La etimología nos revela el origen persa de algunas piezas,

como el alfil, nombre procedente de “pil”,

vocablo que en la lengua del Zend Avesta significa elefante.

En son de trivial referencia recordaré que el Alfil se denomina el loco

fou, entre los franceses,

-y de ahí su gorro de bufón en los diagramas, –

y bishop, obispo, entre los británicos.

Desearía conocer exactamente algún día

las relaciones que haya entre un elefante, un obispo y un loco…

Arturo Capdevila (El tablero de ajedrez)

 

 

La Paz, Baja California Sur (BCS). Siempre he sentido un poco de lástima hacia aquellas personas que no han conocido el ajedrez. Justamente lo mismo que siento por quien no ha sido embriagado por el amor. El ajedrez, como el amor, como la música, tiene la virtud de hacer feliz al hombre. ¿En serio? La frase la acuñó el genial Siegbert Tarrasch, teórico y perdedor de campeonatos mundiales, es repetida una y otra vez entre aficionados y fanáticos. ¿Es cierto?

La dura vida de Tarrasch no lo llevó a la felicidad, que digamos. Despreciado por sus compatriotas por su condición de judío apenas lo reconocían oficialmente. Fue hasta que se coronó en Manchester como campeón de Alemania que el prusiano empezó a ser valorado. Pero su amargura se acrecentó.
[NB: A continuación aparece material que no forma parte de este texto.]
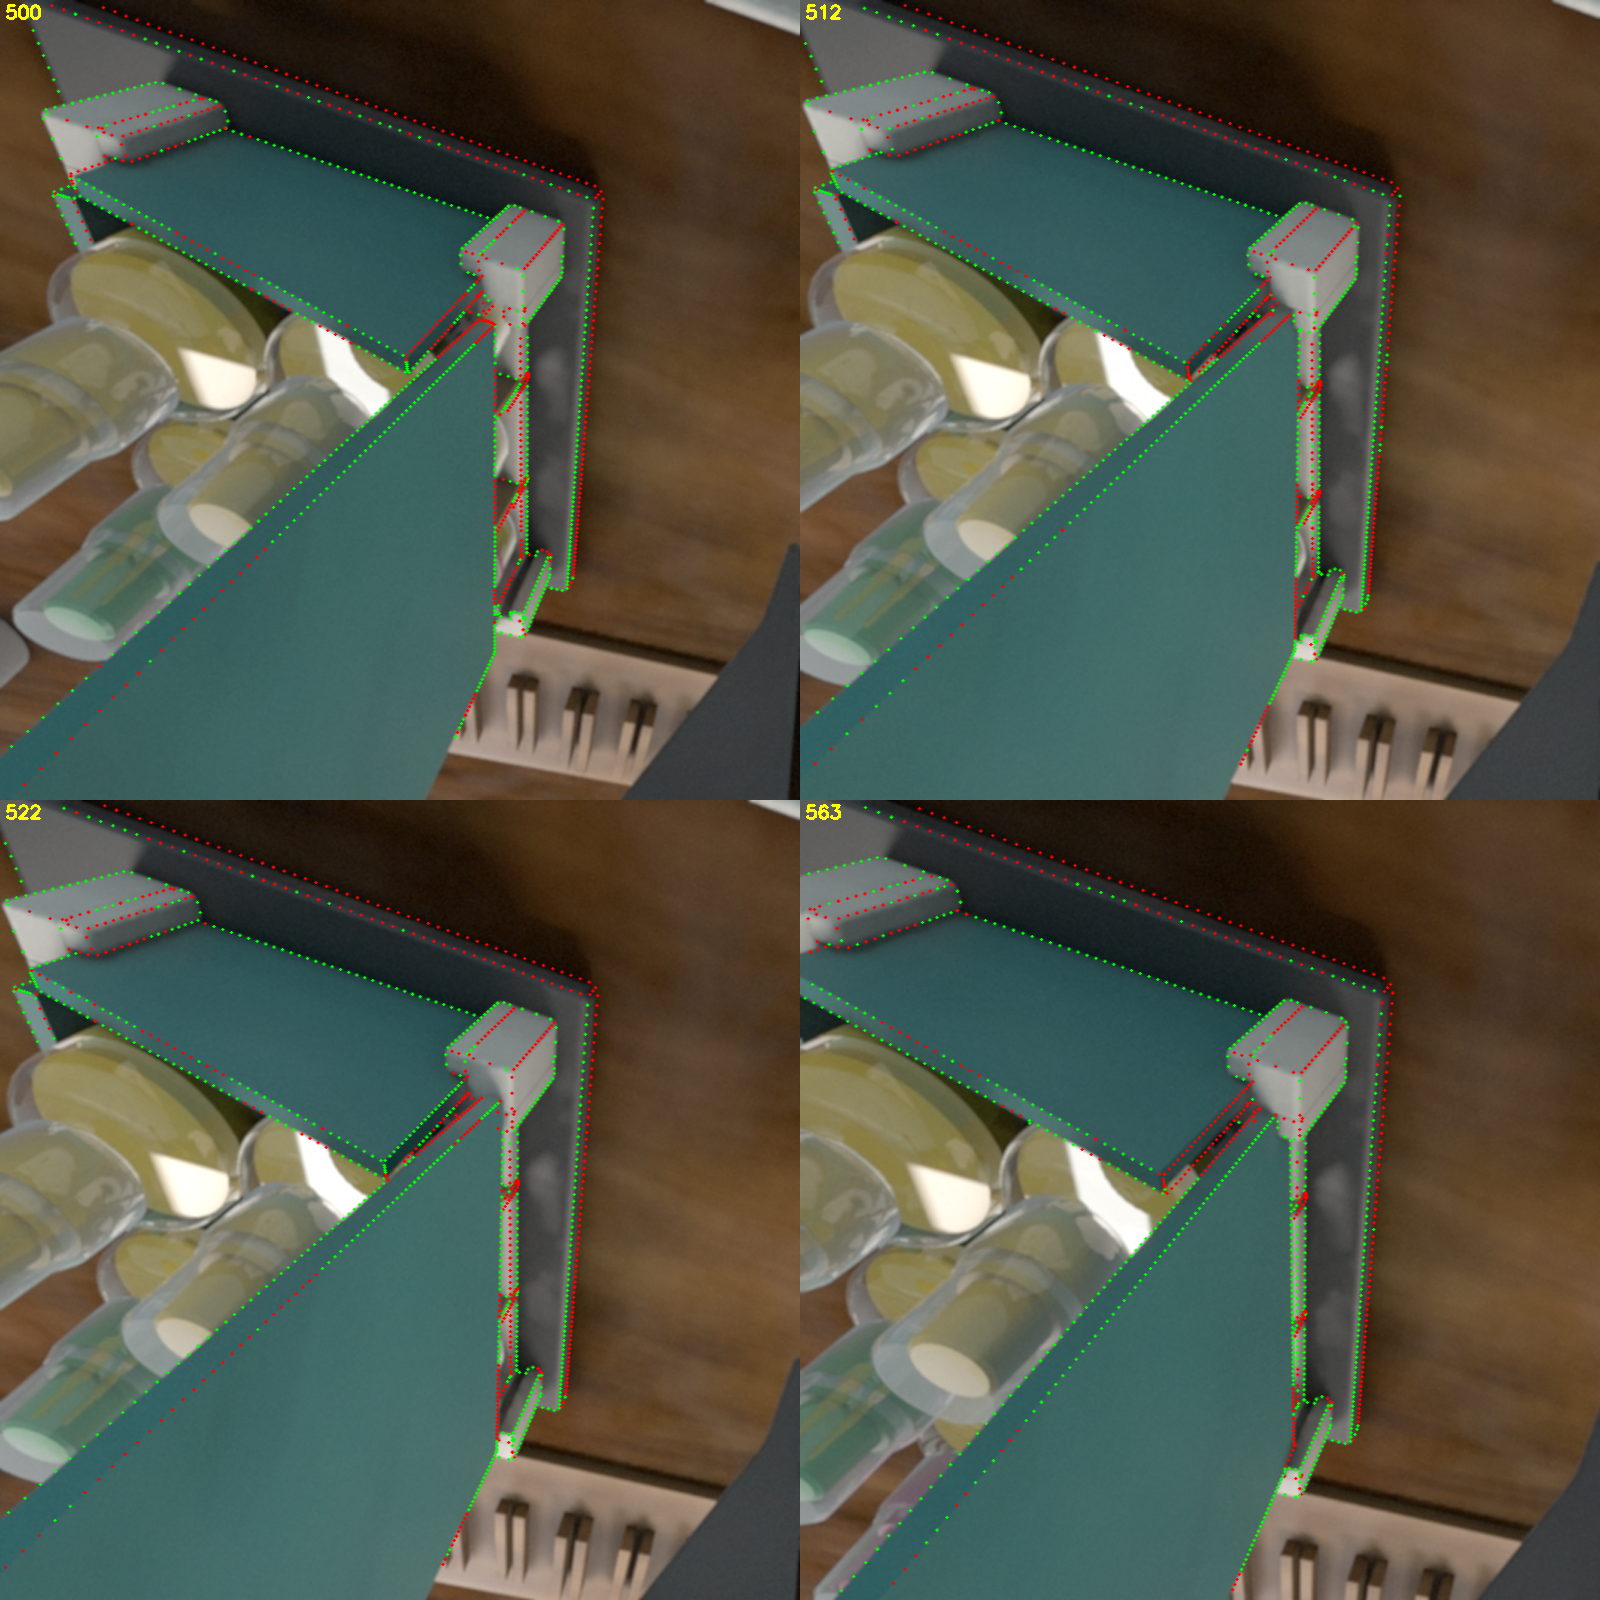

En 1896 su pequeña hija murió de meningitis a los cuatro años. En 1912, su esposa y su hija de 15 años lo abandonaron. En 1912, su segundo hijo Paul se suicidó por desamor. Tenía veinte años. Luego la guerra lo golpeó de forma irreversible. Su hijo mayor, Fritz Max fue asesinado en acción en 1915 durante la batalla de Verdún. Su tercer hijo Hans Richard también se suicidó arrojándose frente a un tranvía en 1916. Ese año, su archienemigo Lasker le dio una paliza en el campeonato del mundo.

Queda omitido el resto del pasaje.